腕組みして笑っている外国の兵隊の肩に、髪をちりちりに縮らせた日本人の若い女がしなだれかかっている写真だったが、その兵隊の顔がどこかでみたことがあると思ったら、いま目の前にいる外人そのひとであった。
「ほう、若かったんだねえ。」
と思わずいって外人をみると、彼ははにかみ笑いを浮かべて、片方の頬だけ、顔面神経痛のようにひくりと|痙攣《けいれん》させてみせ、写真の女の方を指さして、
「まい、わいふ。」
といった。
そのとき、助役は突然古い英語を思い出して、
「おお、|猥婦《ワイフ》。」
といった。
「いえーす、まい、わいふ。」
助役はなぜともなく感動した。
「これ、女房だと。この人の奥さんだと。」
彼は鯨屋へ目を輝かせながらそういった。
すると外人は、要領をおぼえたのか、人差指でゆっくり写真の細君を敲きながら、
「はあ、すぃすたあ、やき、とりっこ、はあ、すぃすたあ。」
といった。
またしても助役の頭に|閃《ひらめ》くものがあった。
「おお、|吸舌《スイシタ》。」
と彼は叫ぶようにいった。
「いえーす、すぃすたあ。」
「女のきょうだいがいるっちゅうわけだね。この人の女房の、姉か妹っちゅうわけだね。」
そのとき、写真の裏を蛍光燈の方へ傾けてまじまじとみていた鯨屋が、
「じょ、助役さん。」といった。「ここに、八木春代と書いてある。」
みると、なるほどそんなペン書きの文字がうっすらとみえる。助役はいよいよ|冴《さ》えてきて、大胆にも、
「|猥婦《ワイフ》、|合歓《ネーム》、八木春代?」
と外人に問うた。すると、外人は目玉がこぼれ落ちんばかりに目をまるくして、
「いえーす、やき、はるうよ、いえーす。」
といって頷いた。
助役と鯨屋も顔を見合わせて、ほとんど同時に、これで読めたと頷き合った。外人のいう「やき、とりっこ。」は、焼鳥のことではなくて、おそらく八木鳥子のことなのだ。彼は、自分の細君の姉か妹に当る八木鳥子という女性を訪ねて、この菜穂里の町へやってきたのだ。

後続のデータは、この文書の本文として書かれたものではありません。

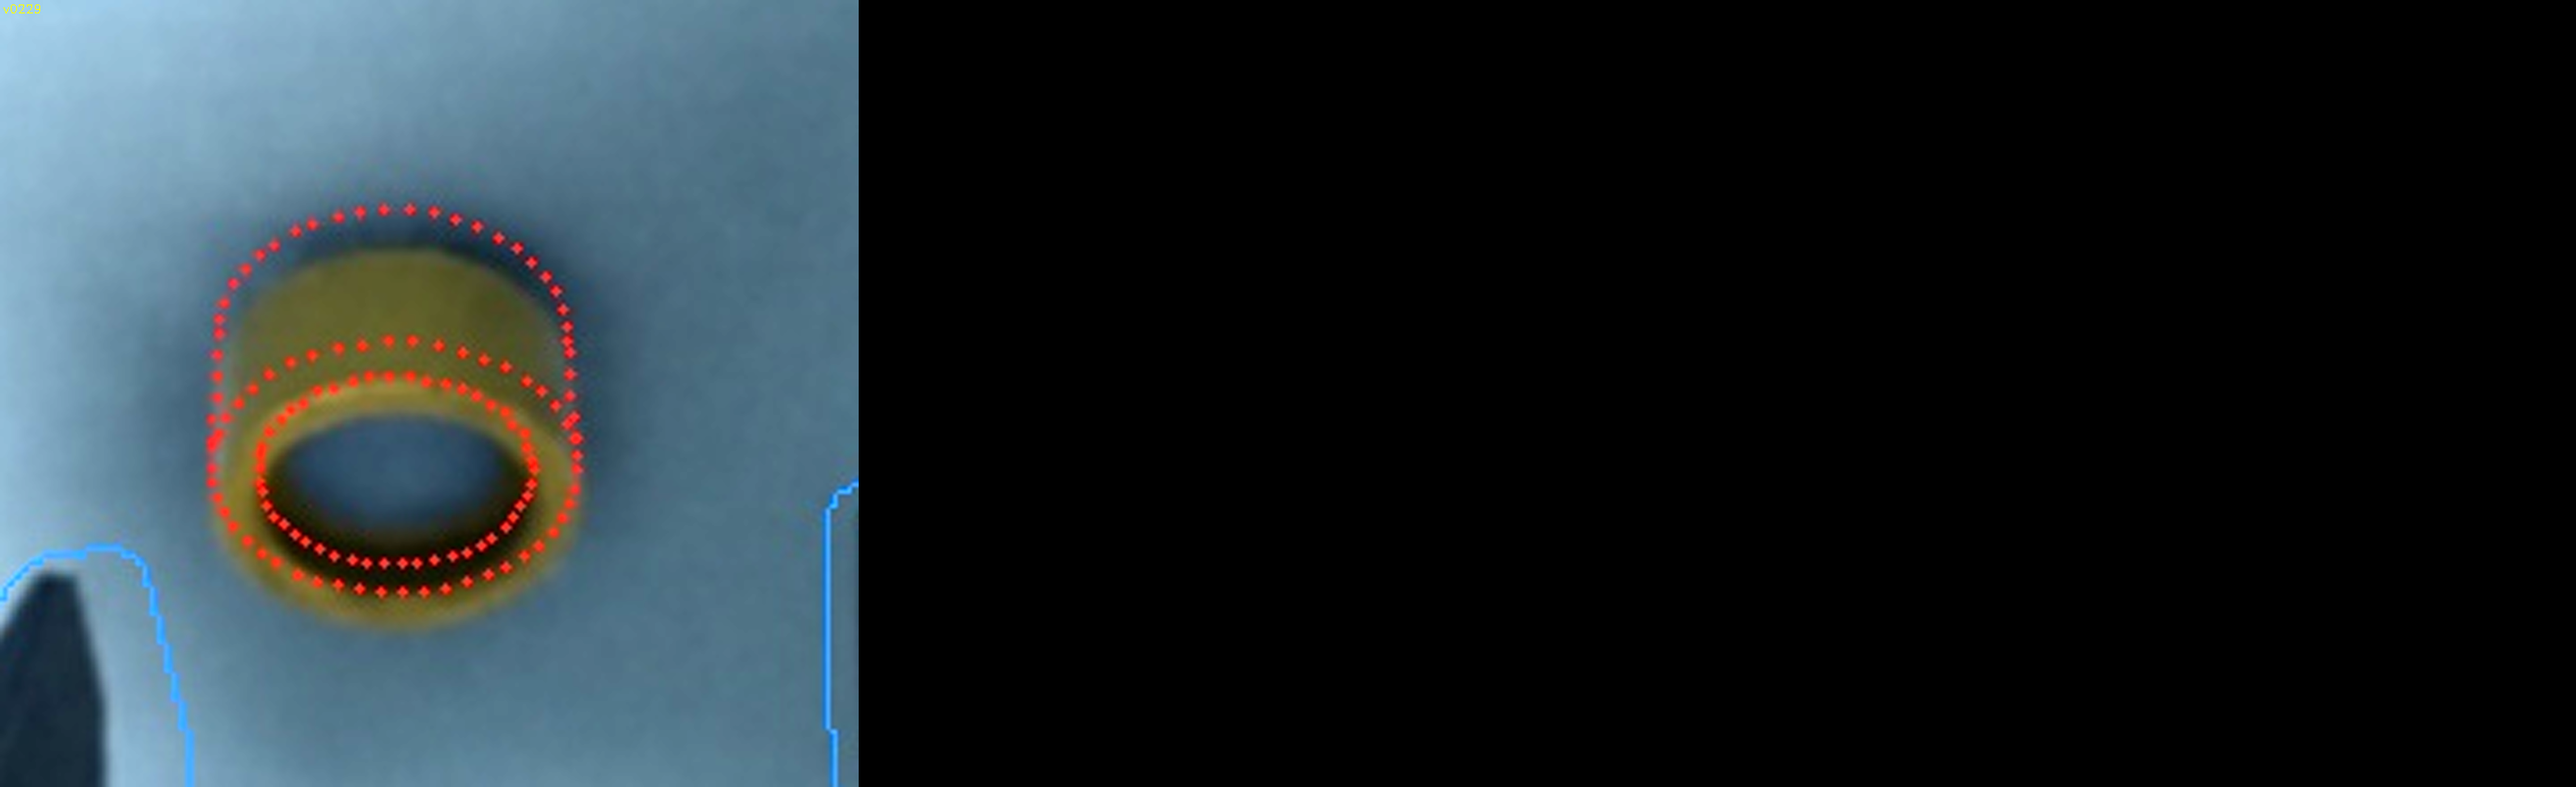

助役にも、鯨屋にも、八木鳥子という女性の心当りはなかったが、なにしろ人口一万の町である。人探しということになれば、とても駅や鯨屋の手には負えない。やはり警察の手を借りねばならない。
「ゆう、ごう、ぽりす。」
鯨屋が、不意に外人へそういったので、助役はびっくりした。
「あい、すいんく、そう。めに、ぴいぷる、いん、ぜす、たうん。ゆう、ごう、ぽりす。」
全く、人は見掛けによらないもので、鯨屋の英語が正しいかどうかはともかく、外人が素直に椅子から腰を上げたことと、ドモ兵が英語ではちっとも|吃《ども》らなかったことに、助役はいたく感じ入った。
外人を連れて鯨屋を出ると、駅舎の前で客待ちしていたタクシーに乗せて、運転手にまっすぐ警察署へいくようにといった。外人が窓から手を出して、
「せんきゅ、べりいまっち。」
というので、助役はその手を軽く握って、
「いやあ、|鈍米《ドンマイ》。」
といった。
タクシーが広場から出ていくのを見送っていると、助役はちょっと眩暈がした。英語は昔とった|杵柄《きねづか》だから、まだいくらでも思い出せそうだったが、やはり血圧がすこし上っているような気がした。年寄りは、調子に乗ってはいけないのだ。